Cyborg 1989 Behind The Scenes <360p 2026>
In a matter of weeks, Cyborg went from a non-existent concept to a greenlit production. It was literally a movie made out of spare parts.
Cyborg was shot in under four weeks. It was edited in a frenzy and released in 1989 to near-universal scorn. Critics called it ugly, violent, and nonsensical.
Pyun, sitting in a production office surrounded by unused props and costumes, conceived Cyborg on the fly. He decided to reuse the post-apocalyptic aesthetic of the cancelled He-Man sequel. He approached screenwriter Kitty Chalmers (who is credited on the film, though the script was heavily reworked by Pyun and others) to write a story that could utilize the existing sets—primarily urban decay and industrial ruins. cyborg 1989 behind the scenes
: Unlike the high-flying martial arts seen in Bloodsport , the fights in Cyborg were designed to be brutal and lacking finesse, particularly for the villain Fender (Vincent Klyn). 3. The Battle for the Final Cut
The set was reportedly hellish. Van Damme, young and hungry, was frustrated by the cheapness of the production and clashed frequently with Pyun. He wanted more dialogue, more character, more glory . Pyun wanted raw, silent violence.

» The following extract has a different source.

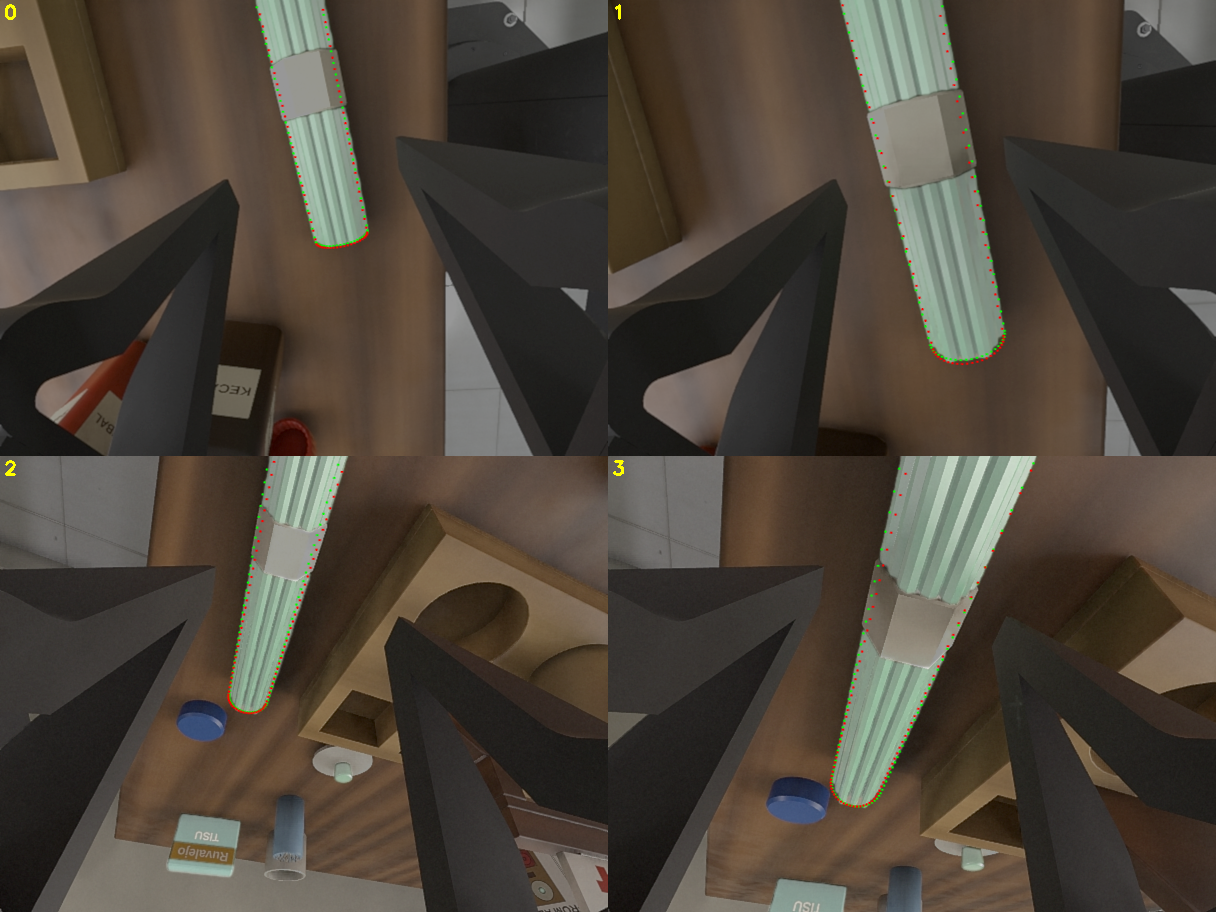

The tension exploded when Van Damme, in a fit of rage, reportedly punched a light fixture, shattering it and nearly severing his own fingers. Filming had to shut down while he healed, with Pyun using body doubles and shooting around the injury. In a matter of weeks, Cyborg went from
Cyborg isn’t a movie about a post-apocalyptic world. It’s a movie that survived a post-apocalyptic production. And like its metallic heroine, it emerged broken, beautiful, and strangely immortal.
: Director Albert Pyun originally wanted to release the film in black and white to give it a "Norwegian film feeling". It was edited in a frenzy and released
The myth surrounding Cyborg is that there was "no script." That’s half true. There was a 70-page treatment, which Pyun described as "a tone poem of violence." But a traditional script with dialogue and scene numbers? Not really.